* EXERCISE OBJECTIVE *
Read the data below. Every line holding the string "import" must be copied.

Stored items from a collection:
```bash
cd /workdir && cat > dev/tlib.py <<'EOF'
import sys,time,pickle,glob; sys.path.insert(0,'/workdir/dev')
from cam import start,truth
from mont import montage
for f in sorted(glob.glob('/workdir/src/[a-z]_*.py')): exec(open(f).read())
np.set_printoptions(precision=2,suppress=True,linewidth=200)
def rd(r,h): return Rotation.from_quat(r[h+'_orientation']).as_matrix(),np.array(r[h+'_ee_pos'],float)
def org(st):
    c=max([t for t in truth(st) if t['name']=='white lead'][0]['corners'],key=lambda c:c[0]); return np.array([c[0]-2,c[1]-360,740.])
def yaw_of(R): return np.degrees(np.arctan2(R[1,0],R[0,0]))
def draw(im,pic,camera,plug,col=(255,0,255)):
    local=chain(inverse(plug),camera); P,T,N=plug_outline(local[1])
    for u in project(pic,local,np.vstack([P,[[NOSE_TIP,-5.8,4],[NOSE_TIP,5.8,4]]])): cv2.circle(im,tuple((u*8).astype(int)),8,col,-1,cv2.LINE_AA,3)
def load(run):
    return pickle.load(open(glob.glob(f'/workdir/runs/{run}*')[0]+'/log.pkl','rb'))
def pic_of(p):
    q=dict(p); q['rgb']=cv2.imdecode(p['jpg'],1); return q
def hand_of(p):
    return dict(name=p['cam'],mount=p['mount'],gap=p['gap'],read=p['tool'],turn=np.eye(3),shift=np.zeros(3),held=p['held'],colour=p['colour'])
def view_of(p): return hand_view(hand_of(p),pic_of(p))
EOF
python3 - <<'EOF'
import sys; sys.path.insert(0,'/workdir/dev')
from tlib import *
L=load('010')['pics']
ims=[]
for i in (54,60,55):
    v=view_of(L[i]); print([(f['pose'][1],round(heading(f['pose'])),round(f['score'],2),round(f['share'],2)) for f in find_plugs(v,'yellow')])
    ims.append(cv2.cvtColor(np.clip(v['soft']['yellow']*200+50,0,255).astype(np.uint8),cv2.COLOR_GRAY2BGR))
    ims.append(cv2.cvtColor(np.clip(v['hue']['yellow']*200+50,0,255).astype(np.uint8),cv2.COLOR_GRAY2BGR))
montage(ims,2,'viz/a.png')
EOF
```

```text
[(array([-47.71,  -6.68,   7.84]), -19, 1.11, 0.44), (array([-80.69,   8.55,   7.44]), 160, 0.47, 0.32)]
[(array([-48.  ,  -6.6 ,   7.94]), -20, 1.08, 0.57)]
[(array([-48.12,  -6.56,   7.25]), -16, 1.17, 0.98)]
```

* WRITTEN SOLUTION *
import sys,time,pickle,glob; sys.path.insert(0,'/workdir/dev')
from cam import start,truth
from mont import montage
import sys; sys.path.insert(0,'/workdir/dev')
from tlib import *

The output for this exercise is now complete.